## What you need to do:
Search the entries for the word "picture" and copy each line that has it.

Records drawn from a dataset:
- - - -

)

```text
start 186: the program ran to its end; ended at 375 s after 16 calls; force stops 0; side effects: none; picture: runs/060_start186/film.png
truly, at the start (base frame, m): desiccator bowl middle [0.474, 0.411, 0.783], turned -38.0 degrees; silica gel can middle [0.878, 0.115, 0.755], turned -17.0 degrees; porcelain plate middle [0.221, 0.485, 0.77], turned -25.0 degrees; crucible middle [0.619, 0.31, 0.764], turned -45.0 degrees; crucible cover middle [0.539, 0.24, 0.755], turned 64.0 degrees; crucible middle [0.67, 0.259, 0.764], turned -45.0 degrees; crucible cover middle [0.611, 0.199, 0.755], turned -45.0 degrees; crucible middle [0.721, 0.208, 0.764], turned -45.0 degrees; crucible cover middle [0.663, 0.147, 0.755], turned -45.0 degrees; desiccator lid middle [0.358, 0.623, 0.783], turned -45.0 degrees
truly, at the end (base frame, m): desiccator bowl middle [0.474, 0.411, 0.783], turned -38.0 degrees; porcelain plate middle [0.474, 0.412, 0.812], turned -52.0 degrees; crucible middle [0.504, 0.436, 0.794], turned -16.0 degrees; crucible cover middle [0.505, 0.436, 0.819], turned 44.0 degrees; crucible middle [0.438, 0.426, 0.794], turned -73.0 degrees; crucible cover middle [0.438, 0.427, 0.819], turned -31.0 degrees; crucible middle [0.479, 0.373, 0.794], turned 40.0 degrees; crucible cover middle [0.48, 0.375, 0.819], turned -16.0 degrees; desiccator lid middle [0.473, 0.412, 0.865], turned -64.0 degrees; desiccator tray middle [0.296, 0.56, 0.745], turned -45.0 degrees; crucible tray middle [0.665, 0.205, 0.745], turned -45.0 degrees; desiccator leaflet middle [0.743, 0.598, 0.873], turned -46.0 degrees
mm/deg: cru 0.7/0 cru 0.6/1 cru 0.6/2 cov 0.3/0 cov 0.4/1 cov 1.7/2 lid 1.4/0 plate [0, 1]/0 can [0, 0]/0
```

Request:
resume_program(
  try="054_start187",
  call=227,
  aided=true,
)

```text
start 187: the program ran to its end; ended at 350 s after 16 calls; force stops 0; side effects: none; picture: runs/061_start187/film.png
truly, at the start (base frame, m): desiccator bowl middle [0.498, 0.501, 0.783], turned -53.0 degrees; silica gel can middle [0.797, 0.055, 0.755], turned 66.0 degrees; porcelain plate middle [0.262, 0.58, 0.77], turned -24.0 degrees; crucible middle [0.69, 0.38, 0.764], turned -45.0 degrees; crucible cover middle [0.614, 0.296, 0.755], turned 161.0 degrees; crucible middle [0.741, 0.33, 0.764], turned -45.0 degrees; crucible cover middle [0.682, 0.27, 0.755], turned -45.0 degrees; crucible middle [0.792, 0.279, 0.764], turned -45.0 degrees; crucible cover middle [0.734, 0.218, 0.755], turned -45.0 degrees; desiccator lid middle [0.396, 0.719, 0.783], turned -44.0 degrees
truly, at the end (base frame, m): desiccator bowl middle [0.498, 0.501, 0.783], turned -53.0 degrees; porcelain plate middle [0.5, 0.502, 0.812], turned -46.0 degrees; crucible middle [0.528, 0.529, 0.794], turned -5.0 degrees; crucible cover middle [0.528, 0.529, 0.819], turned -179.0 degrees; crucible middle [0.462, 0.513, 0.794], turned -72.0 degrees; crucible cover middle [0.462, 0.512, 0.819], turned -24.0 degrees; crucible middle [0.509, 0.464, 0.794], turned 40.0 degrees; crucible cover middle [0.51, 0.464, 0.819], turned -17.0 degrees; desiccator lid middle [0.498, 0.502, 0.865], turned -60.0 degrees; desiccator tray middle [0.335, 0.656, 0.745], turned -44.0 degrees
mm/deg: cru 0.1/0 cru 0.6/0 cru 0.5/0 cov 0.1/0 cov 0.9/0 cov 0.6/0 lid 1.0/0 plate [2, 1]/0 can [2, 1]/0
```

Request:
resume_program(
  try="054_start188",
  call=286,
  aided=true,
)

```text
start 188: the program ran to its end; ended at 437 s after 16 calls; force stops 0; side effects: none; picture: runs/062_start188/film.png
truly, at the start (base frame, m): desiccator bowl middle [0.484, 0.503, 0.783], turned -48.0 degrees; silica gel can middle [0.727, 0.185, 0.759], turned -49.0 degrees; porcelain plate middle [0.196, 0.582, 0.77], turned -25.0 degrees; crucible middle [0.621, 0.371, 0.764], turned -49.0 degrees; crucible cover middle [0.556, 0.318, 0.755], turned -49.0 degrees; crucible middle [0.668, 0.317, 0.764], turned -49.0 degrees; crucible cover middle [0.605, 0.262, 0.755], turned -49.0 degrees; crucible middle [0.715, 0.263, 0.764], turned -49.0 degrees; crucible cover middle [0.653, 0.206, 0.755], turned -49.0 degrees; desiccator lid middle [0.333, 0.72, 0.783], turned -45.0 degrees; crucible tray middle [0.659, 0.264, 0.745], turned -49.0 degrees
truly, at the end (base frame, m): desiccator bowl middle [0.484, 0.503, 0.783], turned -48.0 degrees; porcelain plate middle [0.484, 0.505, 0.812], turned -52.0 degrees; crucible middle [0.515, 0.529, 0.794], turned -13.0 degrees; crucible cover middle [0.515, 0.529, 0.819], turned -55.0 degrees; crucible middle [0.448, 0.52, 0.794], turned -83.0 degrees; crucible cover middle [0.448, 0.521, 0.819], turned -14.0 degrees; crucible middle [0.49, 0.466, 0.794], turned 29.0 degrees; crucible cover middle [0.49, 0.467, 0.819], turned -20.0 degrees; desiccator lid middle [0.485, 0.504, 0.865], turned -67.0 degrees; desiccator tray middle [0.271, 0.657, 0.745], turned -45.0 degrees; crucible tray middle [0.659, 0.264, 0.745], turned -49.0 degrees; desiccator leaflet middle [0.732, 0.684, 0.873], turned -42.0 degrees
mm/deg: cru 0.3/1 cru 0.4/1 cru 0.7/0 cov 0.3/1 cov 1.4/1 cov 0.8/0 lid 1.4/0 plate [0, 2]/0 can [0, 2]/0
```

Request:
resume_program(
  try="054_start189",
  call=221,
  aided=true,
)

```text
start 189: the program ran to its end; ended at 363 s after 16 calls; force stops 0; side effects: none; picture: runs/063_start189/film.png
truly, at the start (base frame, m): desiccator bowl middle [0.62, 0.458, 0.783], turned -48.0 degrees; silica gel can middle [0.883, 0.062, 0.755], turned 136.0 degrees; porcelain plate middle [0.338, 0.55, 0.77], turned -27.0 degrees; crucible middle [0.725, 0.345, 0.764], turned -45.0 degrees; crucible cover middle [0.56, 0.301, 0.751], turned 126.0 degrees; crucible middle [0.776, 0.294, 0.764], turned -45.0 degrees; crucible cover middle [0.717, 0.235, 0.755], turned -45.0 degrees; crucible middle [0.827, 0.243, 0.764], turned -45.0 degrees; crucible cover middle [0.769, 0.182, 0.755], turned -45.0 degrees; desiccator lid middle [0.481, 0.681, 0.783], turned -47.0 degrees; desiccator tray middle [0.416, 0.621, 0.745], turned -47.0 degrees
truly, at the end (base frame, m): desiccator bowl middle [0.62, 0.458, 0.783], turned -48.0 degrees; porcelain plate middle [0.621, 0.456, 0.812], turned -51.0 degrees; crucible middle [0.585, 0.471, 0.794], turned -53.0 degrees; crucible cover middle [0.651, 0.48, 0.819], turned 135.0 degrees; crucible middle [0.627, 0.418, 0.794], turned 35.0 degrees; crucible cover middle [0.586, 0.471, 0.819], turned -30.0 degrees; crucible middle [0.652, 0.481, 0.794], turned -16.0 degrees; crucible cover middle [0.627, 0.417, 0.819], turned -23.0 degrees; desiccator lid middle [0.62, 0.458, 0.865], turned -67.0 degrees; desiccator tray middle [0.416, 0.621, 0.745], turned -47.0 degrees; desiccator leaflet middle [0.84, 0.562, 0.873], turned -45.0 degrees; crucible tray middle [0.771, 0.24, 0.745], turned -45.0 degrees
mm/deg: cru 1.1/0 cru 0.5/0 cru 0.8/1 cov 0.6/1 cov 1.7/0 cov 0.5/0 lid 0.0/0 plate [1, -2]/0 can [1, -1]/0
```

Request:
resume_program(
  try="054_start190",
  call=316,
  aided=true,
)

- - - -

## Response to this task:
start 186: the program ran to its end; ended at 375 s after 16 calls; force stops 0; side effects: none; picture: runs/060_start186/film.png
start 187: the program ran to its end; ended at 350 s after 16 calls; force stops 0; side effects: none; picture: runs/061_start187/film.png
start 188: the program ran to its end; ended at 437 s after 16 calls; force stops 0; side effects: none; picture: runs/062_start188/film.png
start 189: the program ran to its end; ended at 363 s after 16 calls; force stops 0; side effects: none; picture: runs/063_start189/film.png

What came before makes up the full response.